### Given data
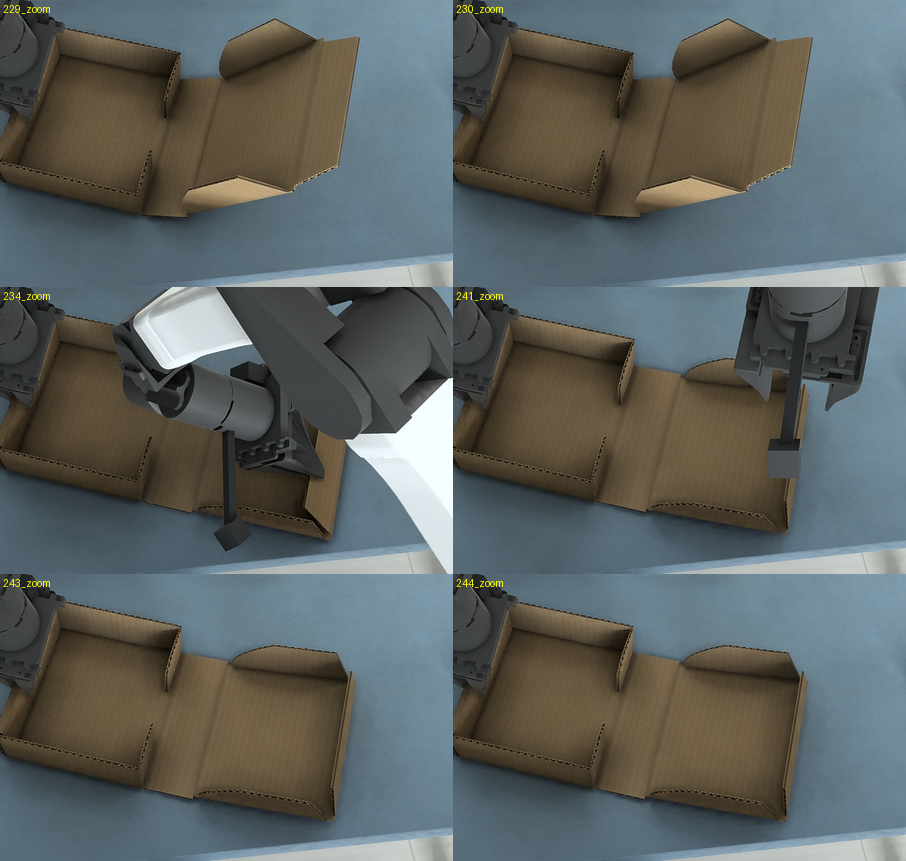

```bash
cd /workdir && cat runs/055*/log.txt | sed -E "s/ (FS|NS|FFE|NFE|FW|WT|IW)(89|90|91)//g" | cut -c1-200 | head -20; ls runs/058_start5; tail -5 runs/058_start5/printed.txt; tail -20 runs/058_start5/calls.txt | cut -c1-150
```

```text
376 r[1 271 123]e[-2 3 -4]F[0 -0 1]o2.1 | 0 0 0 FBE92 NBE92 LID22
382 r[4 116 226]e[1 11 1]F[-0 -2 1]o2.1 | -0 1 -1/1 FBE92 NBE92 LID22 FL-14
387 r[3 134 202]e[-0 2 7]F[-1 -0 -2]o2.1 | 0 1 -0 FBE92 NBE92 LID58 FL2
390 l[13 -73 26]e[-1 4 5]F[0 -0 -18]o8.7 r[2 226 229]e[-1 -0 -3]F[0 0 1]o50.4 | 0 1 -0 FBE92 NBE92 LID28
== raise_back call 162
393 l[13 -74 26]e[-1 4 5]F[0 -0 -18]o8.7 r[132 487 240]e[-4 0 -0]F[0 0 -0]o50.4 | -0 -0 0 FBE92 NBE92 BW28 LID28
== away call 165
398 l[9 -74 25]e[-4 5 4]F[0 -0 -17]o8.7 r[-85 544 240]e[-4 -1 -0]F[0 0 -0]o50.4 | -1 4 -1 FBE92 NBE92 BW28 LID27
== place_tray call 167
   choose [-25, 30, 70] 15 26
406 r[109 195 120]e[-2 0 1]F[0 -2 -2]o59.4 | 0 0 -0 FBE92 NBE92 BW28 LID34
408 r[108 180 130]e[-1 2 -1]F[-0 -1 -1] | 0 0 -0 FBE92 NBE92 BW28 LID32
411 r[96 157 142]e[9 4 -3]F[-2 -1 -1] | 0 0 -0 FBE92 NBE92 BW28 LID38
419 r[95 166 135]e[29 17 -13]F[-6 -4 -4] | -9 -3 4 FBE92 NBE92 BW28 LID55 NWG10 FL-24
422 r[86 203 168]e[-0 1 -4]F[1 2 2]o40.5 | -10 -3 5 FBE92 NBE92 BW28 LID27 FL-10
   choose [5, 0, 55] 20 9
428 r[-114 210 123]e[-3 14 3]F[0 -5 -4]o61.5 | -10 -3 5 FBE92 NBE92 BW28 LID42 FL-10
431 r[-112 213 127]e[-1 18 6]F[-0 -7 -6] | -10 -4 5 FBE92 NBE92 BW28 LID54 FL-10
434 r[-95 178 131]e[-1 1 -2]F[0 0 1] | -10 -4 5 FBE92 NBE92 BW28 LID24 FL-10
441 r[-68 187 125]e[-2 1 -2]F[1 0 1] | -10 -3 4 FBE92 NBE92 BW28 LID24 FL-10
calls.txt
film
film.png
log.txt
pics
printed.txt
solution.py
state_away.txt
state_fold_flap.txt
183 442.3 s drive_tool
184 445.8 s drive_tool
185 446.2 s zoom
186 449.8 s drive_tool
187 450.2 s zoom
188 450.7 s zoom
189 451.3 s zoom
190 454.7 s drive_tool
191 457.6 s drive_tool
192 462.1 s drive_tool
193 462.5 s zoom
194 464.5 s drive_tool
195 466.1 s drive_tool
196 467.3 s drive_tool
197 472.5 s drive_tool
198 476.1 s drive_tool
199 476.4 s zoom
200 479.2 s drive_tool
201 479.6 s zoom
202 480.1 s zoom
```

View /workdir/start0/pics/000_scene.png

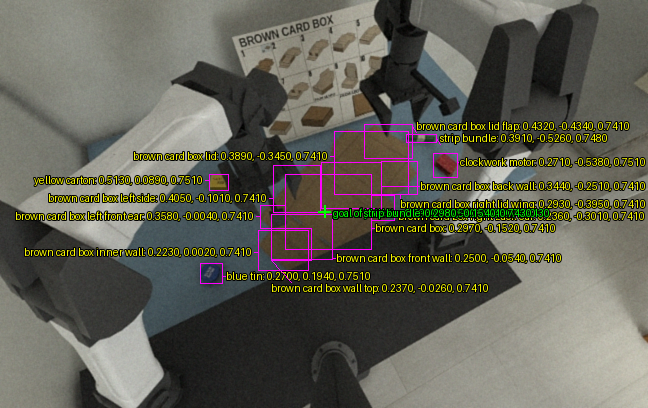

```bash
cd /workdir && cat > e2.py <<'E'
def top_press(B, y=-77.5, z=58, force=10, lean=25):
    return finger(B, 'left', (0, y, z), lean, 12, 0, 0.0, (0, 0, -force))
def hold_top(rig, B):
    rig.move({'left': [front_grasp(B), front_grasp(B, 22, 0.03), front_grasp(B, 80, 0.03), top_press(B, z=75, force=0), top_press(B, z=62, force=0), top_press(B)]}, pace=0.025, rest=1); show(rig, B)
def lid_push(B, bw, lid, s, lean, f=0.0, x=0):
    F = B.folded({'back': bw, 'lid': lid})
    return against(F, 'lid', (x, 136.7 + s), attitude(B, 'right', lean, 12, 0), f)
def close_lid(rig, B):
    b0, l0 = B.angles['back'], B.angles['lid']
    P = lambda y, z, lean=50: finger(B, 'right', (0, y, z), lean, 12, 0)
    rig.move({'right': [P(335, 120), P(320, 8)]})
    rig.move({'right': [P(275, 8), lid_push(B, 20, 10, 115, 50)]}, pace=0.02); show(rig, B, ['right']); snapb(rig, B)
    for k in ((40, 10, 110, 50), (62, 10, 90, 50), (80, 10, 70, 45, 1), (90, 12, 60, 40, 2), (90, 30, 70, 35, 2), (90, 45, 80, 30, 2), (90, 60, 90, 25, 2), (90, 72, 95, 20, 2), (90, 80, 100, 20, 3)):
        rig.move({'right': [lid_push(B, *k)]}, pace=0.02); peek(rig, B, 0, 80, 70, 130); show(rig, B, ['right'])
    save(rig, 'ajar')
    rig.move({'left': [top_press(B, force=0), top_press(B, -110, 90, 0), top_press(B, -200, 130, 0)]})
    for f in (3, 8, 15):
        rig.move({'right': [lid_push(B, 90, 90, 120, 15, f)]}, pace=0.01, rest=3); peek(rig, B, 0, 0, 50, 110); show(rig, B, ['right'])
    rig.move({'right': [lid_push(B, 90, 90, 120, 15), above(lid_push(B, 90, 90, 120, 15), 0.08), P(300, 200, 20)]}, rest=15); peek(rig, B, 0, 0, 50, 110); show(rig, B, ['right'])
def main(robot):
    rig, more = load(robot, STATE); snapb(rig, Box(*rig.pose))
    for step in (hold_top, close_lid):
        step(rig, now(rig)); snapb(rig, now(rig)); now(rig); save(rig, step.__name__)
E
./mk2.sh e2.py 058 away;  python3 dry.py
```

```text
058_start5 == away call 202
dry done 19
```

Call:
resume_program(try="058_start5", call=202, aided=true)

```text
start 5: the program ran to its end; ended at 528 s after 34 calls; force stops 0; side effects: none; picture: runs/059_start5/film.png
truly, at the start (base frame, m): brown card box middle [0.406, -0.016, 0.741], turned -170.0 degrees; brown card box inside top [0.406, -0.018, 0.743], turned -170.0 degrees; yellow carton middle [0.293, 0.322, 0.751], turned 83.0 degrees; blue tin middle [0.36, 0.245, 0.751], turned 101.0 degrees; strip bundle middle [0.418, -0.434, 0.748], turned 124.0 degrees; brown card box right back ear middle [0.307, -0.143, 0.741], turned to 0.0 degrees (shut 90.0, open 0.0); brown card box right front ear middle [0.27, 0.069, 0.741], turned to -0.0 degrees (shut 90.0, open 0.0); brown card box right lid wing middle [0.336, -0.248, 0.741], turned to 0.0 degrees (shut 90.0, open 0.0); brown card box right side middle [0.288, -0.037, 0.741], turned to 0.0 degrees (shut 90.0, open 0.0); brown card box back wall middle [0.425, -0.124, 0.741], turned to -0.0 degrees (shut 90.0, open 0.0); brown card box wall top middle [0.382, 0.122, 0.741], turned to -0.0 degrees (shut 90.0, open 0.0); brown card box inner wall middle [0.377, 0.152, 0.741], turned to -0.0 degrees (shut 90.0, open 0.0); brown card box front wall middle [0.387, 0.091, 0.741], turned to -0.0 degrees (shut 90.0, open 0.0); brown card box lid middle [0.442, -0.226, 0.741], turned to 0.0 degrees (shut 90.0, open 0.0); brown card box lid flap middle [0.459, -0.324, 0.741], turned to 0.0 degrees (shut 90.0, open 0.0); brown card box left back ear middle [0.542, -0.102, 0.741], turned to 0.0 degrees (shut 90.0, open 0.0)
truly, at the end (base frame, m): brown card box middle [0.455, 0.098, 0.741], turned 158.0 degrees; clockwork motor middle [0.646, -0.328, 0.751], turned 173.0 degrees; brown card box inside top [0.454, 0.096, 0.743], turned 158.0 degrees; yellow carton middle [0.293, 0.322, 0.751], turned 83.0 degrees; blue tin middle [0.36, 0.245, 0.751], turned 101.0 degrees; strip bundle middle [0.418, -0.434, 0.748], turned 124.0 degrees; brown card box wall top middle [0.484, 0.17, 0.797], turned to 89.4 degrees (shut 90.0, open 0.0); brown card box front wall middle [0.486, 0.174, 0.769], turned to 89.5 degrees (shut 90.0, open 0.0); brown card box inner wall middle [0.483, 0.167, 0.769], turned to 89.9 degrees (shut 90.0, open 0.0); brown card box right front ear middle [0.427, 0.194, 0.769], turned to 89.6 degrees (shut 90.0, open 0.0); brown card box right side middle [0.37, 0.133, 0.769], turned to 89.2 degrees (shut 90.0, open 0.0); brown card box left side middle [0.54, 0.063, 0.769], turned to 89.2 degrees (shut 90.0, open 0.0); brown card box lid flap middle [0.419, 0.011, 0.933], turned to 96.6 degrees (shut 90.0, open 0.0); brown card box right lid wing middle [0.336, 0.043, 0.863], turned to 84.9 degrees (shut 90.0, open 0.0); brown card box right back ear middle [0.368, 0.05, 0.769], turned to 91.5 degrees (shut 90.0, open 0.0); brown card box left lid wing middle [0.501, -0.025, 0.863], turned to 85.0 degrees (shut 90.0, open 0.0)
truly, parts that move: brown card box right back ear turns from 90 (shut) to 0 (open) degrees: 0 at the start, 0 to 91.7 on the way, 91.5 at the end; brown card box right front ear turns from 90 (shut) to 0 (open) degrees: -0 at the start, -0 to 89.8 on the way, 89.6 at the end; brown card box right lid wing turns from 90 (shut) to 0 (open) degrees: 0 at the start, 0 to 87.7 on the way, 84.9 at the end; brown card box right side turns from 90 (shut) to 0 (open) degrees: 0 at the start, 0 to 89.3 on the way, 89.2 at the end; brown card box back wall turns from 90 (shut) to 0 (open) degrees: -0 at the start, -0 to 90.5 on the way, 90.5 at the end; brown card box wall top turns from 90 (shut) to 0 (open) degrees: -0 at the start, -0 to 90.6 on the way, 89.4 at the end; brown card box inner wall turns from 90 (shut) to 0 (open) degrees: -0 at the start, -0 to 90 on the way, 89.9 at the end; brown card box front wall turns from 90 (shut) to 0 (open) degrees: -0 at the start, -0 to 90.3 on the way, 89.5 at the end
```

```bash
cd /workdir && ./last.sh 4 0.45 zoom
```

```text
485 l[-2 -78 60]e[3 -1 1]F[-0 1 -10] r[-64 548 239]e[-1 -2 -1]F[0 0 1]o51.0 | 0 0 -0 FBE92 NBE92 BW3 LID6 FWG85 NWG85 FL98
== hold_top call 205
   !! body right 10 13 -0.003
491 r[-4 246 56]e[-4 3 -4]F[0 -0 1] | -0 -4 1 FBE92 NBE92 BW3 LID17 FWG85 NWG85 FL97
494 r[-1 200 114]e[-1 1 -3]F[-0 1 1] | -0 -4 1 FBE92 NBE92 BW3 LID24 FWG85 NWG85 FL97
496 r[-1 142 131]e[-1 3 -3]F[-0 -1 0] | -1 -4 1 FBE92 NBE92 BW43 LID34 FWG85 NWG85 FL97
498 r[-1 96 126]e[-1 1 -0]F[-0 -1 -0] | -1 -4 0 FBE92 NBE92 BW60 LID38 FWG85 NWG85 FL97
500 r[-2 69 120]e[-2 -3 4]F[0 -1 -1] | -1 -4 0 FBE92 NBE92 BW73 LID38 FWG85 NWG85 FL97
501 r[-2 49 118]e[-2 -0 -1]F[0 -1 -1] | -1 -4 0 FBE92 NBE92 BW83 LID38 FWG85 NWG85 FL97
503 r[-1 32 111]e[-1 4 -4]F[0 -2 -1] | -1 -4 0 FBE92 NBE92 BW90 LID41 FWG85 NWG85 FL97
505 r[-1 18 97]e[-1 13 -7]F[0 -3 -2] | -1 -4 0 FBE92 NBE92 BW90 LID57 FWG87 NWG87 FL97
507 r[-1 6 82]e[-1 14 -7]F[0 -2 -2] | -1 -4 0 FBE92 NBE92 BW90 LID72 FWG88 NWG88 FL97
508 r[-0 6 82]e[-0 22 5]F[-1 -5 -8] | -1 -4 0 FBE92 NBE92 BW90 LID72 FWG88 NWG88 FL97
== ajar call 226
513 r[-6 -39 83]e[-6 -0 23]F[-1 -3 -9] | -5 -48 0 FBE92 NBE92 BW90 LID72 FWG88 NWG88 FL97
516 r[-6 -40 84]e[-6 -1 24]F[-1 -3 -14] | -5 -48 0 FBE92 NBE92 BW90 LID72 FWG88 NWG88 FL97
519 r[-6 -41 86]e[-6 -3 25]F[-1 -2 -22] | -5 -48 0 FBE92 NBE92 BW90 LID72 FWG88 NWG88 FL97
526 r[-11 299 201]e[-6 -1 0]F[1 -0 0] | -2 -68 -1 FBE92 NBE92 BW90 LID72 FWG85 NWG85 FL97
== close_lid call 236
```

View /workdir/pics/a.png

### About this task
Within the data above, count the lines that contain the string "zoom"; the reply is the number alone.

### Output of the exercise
9